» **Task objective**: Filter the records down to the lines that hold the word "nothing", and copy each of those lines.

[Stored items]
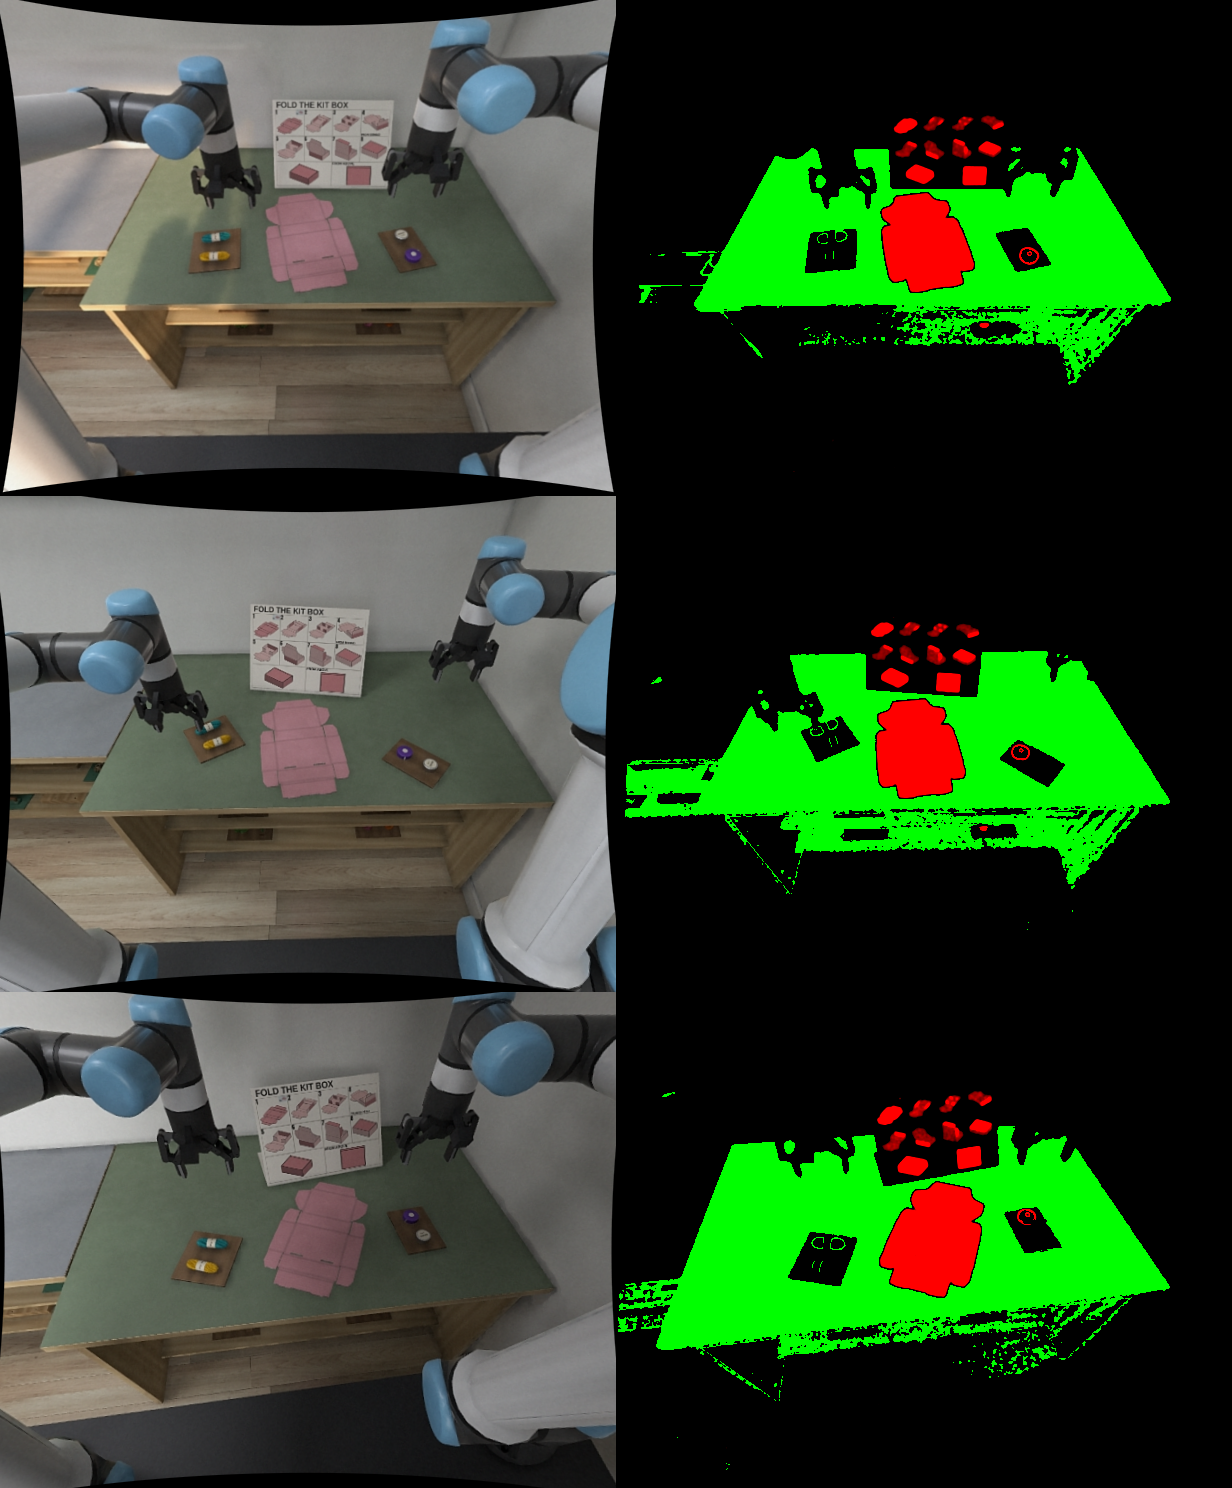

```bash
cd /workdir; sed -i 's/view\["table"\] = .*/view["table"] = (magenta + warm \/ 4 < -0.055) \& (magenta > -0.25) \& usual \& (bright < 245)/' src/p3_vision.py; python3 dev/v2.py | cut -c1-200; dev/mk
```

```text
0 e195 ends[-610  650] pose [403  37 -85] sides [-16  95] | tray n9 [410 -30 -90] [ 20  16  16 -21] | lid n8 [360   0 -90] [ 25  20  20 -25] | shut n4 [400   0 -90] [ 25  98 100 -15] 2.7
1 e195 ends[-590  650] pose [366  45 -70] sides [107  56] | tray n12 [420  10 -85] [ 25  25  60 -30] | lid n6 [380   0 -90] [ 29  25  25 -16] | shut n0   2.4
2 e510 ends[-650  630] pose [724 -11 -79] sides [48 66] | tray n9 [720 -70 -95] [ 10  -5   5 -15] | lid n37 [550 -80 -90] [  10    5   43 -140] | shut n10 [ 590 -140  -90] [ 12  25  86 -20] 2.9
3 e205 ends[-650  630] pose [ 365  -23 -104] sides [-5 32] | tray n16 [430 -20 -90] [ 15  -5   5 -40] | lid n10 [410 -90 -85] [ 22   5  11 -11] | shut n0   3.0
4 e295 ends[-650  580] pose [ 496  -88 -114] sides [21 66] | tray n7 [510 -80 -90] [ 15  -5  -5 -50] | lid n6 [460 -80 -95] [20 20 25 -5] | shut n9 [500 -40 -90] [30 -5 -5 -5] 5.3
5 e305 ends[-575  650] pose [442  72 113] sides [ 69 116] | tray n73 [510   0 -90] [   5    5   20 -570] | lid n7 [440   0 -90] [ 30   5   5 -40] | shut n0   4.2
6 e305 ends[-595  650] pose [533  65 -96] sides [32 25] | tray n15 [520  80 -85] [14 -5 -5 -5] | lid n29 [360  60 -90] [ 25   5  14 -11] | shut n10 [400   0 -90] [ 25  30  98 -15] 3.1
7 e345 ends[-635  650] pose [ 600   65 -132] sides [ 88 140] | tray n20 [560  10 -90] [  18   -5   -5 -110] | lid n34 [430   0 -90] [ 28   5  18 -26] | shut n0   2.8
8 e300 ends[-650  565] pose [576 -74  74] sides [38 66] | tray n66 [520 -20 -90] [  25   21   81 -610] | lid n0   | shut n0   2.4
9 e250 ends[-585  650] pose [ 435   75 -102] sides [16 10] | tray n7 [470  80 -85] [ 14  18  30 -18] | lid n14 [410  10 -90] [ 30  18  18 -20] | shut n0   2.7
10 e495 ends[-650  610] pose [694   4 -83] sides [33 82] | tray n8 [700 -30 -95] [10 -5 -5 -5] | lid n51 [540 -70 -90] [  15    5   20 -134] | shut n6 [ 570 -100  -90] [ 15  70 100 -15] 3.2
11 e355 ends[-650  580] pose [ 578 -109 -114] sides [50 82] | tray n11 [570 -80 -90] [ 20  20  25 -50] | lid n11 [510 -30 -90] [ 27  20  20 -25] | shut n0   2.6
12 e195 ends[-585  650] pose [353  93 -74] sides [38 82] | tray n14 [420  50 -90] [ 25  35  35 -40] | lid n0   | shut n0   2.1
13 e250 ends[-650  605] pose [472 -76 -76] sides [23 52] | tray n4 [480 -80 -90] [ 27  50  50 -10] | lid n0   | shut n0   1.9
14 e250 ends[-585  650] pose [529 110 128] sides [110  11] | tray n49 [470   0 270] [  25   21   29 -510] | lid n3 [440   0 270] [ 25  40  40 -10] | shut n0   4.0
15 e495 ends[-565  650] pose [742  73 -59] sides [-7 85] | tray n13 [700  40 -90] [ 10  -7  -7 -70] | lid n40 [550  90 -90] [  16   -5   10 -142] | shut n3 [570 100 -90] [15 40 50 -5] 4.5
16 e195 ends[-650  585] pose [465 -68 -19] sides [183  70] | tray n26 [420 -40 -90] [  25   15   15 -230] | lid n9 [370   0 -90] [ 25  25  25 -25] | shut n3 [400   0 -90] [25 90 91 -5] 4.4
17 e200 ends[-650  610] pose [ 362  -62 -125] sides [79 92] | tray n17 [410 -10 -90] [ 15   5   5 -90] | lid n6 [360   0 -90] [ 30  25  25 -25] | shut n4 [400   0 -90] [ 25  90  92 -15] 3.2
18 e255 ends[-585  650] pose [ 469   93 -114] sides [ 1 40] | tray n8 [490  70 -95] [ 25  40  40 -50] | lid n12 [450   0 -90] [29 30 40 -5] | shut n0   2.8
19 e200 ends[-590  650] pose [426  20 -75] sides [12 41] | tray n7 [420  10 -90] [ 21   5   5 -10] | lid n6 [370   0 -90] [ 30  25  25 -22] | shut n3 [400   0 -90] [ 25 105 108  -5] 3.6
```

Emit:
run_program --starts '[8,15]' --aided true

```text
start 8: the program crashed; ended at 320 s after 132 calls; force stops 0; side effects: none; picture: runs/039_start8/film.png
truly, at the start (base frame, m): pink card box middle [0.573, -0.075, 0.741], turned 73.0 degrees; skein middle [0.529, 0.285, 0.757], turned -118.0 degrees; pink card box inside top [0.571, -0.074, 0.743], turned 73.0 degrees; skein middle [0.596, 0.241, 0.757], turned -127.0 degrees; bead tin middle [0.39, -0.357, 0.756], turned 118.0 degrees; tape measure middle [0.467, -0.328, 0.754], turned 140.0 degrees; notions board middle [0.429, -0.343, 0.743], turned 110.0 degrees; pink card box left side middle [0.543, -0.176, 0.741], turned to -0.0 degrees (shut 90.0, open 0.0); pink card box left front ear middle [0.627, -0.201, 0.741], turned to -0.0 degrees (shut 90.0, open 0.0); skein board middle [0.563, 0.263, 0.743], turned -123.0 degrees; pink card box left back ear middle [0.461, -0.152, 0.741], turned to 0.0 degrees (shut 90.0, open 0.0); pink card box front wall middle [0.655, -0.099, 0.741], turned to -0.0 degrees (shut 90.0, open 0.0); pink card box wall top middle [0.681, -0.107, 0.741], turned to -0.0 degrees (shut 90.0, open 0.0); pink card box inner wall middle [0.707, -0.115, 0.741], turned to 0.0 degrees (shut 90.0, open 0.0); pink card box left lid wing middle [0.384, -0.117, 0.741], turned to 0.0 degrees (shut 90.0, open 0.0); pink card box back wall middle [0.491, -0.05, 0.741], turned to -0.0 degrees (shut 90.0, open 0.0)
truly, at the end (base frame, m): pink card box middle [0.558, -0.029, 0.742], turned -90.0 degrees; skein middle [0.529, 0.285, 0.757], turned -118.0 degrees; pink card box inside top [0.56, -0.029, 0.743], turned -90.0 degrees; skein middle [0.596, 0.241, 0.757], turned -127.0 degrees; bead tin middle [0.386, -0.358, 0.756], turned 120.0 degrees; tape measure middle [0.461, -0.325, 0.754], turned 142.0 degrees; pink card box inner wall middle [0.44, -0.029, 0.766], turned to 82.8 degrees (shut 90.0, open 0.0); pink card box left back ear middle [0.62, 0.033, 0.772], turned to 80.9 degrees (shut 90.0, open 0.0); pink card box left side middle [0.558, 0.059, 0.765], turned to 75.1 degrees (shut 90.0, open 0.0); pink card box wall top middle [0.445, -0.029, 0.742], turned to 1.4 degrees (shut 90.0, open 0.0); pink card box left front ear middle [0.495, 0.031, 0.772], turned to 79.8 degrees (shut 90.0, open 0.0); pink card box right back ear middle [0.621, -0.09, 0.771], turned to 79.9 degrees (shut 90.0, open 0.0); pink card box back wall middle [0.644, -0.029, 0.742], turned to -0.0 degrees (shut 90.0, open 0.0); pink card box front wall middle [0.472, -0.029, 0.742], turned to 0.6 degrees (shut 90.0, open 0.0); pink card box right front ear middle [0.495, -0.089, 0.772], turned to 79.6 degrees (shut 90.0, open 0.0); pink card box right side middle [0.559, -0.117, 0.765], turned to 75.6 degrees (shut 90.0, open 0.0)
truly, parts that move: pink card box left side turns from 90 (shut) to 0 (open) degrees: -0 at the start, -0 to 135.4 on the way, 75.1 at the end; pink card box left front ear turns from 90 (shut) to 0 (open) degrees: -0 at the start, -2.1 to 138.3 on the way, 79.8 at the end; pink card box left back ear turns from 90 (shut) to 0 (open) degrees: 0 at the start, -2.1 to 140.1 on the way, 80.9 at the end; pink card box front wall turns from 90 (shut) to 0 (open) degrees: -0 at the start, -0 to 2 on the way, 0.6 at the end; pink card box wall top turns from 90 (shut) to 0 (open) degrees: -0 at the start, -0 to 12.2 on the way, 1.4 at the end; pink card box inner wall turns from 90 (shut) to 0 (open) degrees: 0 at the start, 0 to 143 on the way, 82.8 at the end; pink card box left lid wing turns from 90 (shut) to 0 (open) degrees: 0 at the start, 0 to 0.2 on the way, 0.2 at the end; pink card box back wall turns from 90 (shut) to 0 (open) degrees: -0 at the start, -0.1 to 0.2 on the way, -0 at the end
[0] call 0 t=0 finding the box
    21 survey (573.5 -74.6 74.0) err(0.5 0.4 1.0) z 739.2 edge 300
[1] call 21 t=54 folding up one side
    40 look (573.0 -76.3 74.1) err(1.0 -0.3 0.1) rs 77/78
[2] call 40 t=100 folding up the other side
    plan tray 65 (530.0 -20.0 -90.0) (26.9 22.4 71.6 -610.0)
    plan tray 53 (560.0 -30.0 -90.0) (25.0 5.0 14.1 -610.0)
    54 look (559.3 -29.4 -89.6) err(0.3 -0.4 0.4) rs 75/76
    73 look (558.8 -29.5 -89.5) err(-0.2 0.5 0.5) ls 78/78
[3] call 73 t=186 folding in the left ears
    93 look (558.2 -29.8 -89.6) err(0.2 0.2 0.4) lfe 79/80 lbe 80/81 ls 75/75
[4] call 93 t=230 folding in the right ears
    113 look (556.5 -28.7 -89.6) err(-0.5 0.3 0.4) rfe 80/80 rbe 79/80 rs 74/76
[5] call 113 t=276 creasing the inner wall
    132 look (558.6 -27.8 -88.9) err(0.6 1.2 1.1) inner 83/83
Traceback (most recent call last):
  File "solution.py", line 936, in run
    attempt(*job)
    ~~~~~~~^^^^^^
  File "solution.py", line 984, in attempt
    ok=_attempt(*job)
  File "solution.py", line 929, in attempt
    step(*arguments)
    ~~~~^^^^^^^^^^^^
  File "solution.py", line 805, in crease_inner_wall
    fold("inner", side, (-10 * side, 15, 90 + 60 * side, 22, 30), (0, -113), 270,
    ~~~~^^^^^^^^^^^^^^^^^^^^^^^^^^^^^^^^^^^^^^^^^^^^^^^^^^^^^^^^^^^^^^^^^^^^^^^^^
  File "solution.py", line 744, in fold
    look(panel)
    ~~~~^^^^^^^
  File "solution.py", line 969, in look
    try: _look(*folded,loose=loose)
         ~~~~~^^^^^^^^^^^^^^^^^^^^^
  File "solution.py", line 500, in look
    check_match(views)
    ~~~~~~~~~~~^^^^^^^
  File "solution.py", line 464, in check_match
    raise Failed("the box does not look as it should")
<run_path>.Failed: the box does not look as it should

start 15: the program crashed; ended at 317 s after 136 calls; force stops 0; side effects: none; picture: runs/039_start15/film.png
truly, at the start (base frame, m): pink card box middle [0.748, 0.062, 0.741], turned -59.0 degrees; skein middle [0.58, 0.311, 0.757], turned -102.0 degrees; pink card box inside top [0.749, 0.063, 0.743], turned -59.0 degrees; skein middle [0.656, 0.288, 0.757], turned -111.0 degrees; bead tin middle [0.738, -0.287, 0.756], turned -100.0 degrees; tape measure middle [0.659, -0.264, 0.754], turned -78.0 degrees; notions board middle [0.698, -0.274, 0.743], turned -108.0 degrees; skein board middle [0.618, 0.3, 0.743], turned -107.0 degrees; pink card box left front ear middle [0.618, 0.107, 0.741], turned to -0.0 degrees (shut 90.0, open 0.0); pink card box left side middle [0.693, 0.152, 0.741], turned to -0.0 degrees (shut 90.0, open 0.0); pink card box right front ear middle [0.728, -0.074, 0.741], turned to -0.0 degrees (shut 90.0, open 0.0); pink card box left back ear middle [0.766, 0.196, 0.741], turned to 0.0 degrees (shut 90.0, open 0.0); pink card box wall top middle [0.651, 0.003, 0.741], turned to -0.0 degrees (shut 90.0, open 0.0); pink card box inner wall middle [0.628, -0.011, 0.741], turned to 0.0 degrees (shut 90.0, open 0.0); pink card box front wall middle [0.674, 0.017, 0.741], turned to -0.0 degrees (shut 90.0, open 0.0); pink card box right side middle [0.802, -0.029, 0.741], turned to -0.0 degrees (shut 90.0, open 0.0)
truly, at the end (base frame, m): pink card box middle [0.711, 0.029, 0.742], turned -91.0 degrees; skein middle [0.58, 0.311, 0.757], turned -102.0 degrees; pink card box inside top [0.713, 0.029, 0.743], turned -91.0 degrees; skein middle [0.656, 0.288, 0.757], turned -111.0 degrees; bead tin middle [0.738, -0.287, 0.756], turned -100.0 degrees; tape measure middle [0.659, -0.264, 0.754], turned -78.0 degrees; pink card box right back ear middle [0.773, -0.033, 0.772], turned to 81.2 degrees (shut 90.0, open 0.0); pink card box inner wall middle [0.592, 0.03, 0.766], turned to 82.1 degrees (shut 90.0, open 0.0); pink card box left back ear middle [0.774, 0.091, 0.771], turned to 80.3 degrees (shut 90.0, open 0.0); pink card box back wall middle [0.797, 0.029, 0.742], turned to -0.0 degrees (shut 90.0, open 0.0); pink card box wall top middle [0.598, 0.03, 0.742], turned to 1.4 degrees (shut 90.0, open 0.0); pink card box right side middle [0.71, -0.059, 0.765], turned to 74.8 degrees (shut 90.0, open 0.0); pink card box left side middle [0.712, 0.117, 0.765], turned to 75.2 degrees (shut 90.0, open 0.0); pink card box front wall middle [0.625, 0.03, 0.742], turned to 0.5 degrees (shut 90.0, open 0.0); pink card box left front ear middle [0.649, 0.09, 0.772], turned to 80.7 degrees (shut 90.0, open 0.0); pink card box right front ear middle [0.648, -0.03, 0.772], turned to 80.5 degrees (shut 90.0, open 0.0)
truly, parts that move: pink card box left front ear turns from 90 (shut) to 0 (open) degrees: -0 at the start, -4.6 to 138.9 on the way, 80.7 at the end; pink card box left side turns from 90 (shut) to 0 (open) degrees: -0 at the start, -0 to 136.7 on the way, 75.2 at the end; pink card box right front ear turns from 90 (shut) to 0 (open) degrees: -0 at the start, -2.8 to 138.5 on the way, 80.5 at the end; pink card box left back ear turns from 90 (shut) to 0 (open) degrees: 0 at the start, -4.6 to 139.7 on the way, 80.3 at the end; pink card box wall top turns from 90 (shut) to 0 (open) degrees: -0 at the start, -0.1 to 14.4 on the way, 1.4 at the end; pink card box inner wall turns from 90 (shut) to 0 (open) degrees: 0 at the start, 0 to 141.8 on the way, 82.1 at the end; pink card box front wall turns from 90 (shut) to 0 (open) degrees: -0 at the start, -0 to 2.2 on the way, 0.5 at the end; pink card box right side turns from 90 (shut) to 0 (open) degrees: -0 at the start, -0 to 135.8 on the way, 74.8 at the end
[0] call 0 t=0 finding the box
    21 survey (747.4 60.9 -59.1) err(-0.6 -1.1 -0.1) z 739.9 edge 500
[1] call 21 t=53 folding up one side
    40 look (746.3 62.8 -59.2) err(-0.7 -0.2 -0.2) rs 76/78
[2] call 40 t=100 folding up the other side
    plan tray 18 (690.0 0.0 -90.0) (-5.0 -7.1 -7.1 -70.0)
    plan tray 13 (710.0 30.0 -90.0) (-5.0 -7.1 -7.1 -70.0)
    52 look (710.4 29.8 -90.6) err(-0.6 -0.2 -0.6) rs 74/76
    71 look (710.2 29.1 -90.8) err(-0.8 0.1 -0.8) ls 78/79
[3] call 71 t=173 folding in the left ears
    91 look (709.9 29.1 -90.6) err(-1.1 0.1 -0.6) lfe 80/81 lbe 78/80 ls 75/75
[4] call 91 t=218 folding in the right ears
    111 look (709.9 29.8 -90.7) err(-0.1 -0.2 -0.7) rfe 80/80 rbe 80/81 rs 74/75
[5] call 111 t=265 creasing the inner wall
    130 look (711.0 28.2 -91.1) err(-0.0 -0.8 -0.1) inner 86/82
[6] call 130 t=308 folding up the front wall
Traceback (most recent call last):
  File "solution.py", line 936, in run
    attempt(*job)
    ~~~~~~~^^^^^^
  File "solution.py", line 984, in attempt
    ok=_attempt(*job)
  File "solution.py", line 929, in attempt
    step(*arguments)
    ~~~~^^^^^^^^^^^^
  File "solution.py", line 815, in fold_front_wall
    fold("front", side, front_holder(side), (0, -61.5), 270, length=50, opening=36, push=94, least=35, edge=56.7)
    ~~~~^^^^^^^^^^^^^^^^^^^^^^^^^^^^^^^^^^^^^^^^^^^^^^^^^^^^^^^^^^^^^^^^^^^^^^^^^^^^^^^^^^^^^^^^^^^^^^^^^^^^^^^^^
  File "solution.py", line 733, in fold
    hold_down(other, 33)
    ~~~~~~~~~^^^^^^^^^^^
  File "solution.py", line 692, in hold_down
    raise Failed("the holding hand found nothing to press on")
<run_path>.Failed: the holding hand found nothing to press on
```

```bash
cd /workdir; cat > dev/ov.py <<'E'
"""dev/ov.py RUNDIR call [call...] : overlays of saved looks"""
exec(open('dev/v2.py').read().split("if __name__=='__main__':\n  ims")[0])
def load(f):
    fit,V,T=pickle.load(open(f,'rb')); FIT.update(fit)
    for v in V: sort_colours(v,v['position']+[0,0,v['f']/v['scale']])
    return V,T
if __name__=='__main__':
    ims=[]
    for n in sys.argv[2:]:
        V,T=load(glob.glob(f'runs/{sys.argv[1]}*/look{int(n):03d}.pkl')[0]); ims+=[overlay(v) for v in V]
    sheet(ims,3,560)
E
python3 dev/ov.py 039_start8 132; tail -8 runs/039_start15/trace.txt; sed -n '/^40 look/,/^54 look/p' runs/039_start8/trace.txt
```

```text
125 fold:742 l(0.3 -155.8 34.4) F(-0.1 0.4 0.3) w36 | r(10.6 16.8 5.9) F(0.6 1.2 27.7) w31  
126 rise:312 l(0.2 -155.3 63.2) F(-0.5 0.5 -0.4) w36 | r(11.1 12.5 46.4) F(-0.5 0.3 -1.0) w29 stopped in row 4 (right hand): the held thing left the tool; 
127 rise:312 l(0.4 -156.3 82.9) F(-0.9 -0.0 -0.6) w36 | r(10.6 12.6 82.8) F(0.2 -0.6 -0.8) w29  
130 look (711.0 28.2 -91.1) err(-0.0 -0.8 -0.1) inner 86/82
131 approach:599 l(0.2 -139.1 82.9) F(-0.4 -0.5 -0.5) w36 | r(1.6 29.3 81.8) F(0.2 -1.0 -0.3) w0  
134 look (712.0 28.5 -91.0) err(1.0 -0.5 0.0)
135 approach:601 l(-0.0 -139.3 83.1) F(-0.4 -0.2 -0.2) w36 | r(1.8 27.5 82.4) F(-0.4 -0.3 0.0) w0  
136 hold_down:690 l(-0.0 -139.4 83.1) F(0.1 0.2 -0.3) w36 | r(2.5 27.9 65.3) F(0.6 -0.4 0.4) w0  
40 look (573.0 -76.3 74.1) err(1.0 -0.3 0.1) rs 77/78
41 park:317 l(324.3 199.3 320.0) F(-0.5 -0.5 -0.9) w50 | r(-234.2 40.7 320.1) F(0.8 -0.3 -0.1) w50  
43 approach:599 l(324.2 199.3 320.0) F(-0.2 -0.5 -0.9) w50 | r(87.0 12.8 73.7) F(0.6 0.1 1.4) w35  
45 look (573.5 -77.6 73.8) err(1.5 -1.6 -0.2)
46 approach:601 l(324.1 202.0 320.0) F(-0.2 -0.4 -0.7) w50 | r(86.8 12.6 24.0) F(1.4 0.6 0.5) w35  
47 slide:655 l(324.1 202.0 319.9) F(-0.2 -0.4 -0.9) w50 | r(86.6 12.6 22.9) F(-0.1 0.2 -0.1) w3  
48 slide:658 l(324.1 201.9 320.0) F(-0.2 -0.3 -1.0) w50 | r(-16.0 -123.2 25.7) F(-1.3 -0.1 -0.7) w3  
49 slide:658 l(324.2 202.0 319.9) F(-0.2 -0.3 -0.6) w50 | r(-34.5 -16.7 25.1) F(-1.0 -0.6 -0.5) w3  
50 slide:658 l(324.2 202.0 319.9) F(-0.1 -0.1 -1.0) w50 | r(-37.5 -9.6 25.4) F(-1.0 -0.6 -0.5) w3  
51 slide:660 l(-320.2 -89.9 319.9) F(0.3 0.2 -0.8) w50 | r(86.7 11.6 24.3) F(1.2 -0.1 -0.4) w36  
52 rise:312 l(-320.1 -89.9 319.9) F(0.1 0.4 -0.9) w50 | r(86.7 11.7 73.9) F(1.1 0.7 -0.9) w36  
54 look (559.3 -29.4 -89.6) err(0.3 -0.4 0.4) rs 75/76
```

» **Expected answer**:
    raise Failed("the holding hand found nothing to press on")
<run_path>.Failed: the holding hand found nothing to press on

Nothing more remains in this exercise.